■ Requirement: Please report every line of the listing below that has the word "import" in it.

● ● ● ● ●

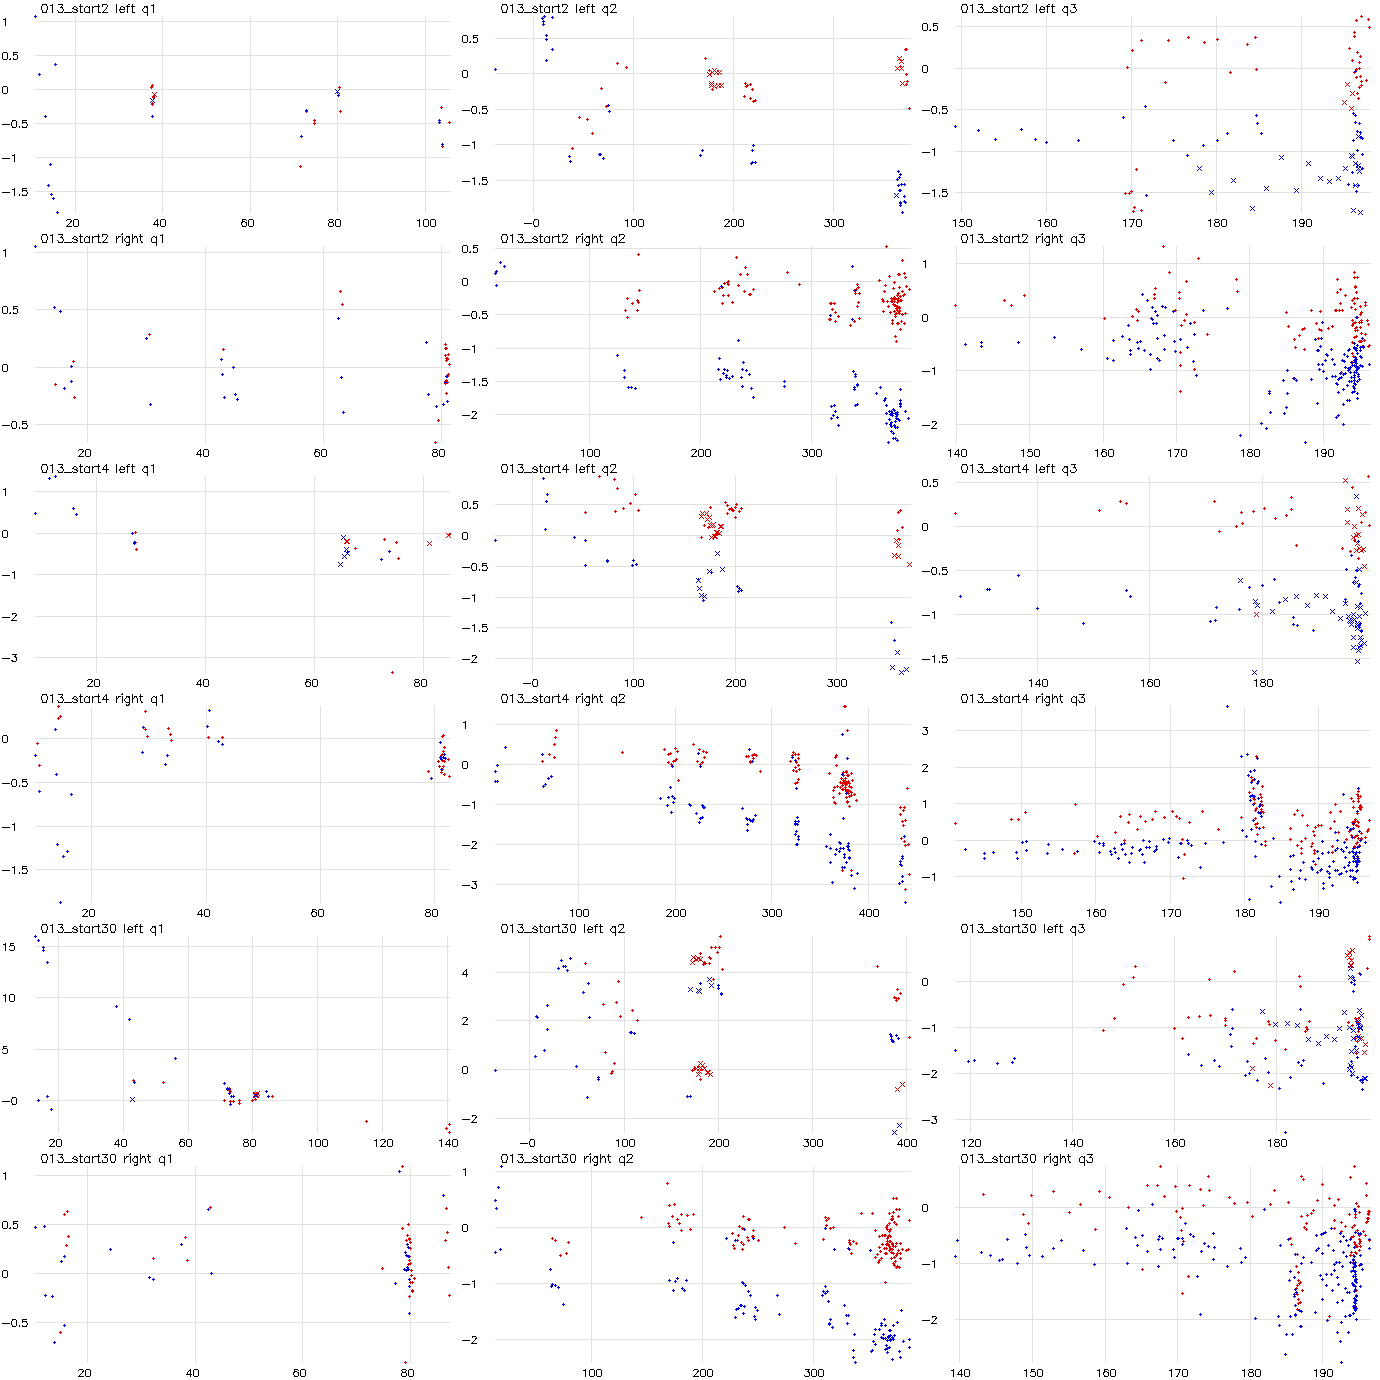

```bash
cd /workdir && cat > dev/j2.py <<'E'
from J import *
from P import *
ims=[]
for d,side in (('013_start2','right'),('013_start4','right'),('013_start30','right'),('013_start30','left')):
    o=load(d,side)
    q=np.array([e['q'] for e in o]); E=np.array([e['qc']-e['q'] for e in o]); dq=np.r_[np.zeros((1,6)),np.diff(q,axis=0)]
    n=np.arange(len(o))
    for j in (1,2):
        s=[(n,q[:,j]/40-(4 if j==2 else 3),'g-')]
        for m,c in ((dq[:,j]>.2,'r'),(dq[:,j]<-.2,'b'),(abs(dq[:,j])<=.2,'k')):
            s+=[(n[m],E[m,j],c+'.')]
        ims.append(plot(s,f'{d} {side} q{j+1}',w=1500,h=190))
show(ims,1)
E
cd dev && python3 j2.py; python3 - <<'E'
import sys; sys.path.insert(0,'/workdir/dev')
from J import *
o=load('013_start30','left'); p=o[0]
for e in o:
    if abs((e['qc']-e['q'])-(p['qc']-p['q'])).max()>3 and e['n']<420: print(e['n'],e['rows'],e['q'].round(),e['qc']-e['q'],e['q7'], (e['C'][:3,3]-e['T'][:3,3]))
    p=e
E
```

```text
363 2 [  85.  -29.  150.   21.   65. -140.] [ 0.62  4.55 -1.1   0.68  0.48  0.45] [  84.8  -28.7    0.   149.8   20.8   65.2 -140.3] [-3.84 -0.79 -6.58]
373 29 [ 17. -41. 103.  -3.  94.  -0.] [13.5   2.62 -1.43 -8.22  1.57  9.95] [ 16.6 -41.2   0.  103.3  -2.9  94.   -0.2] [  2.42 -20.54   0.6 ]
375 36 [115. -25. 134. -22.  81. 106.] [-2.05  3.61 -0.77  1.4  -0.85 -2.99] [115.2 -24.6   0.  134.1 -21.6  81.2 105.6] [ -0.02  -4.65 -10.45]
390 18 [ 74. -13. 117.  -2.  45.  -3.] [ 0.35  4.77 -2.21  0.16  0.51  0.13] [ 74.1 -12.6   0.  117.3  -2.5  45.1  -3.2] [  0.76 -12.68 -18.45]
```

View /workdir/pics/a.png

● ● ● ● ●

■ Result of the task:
from J import *
from P import *
import sys; sys.path.insert(0,'/workdir/dev')
from J import *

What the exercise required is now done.